Bishop and Confessor
- Born: Aquitania, Gaul
- Died: ca. 392 Agen, Aquitania, Gaul
- Venerated in: Roman Catholic Church
- Feast: April 25

= Phoebadius of Agen =

Phoebadius of Agen (also, Phaebadius, Foegadius, or, in French, Phébade; died ca. 392) was a Catholic bishop of the fourth century. At the Council of Ariminum in 359 and other councils, he was a supporter of Nicaean orthodoxy. He wrote several works, including a treatise against the Arians which still survives.

==Life==

Phoebadius was a Gaul by birth. It seems likely that he was born in the province of Aquitania, since Sulpicius Severus refers to him as Foegadius noster ("our" Foegadius, a variant spelling of Phoebadius's name). He may have even been born in Agen, where he was bishop. When he became bishop is not known. It was very likely after 347, since he is not listed among the Gallic bishops who were present at the Council of Serdica in that year, a fact noted by Tillemont. He was certainly a bishop by 357, however, which was the year that he and other bishops rejected the so-called second Sirmian Confession, a pro-Arian creed endorsed by Constantius II. Alban Butler notes that Phoebadius's opposition to that confession was so successful that "in Aquitan it was universally rejected."

In 357 Phoebadius published a treatise against the Arians. Commenting on this Liber contra Arianos, Butler remarks that it is "written in so masterly a manner, with such solidity, justness, and close reasoning, as to make us regret the loss of his other works." Phoebadius figured prominently at the Council of Rimini in 359, where, along with Servatius of Tongeren, he advocated for the Nicaean position against the Arians. When ambiguity in the creed was later discovered by Phoebadius, he disavowed the council and advocated against its authority.

He was a friend of Hilary of Poitiers, with whom he collaborated in fighting the influence of Arianism in Gaul.

Phoebadius attended several other councils after Ariminum. He was present at the Council of Paris in 360, at the Council of Valence convened by the emperor Valentinian I in 374, and at the Council of Saragossa convened by his son and successor Valentinian II in 380. His involvement in the Council of Valence is inferred by the name "Foegadius" which appears in the first place in the synodal letter of the council, but the name of a diocese is not provided, the texts do not say that he presided at the council, and is his name is not listed among the subscribers.

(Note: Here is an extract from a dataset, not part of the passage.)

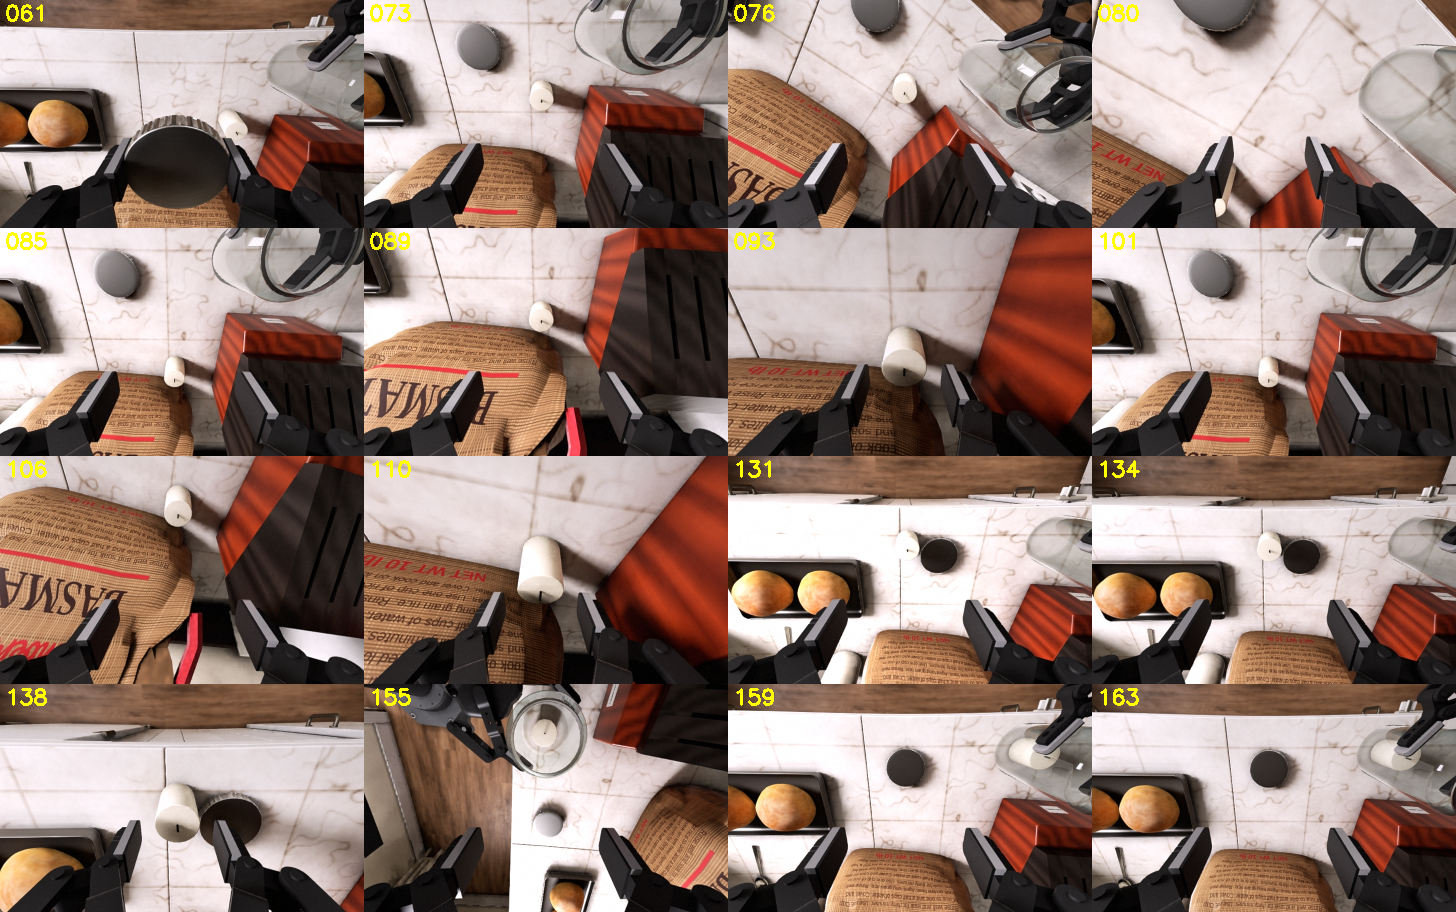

The year of his death is not known, but he was still living in 392. That is the year when Jerome wrote his work De viris illustribus, which mentions that Phoebadius was alive, although of an advanced age. The short biography provided by Jerome reads as follows:

Phoebadius, Agenni Galliarum episcopus, edidit contra Arianos librum. Dicuntur et eius alia esse opuscula, quae necdum legi. Vivit usque hodie decrepita senectute.
"Phoebadius, bishop of Agen, in Gaul, published a book Against the Arians. There are said to be other works by him, which I have not yet read. He is still living, infirm with age."

The feast day of Phoebadius is celebrated on April 25 in the Diocese of Agen.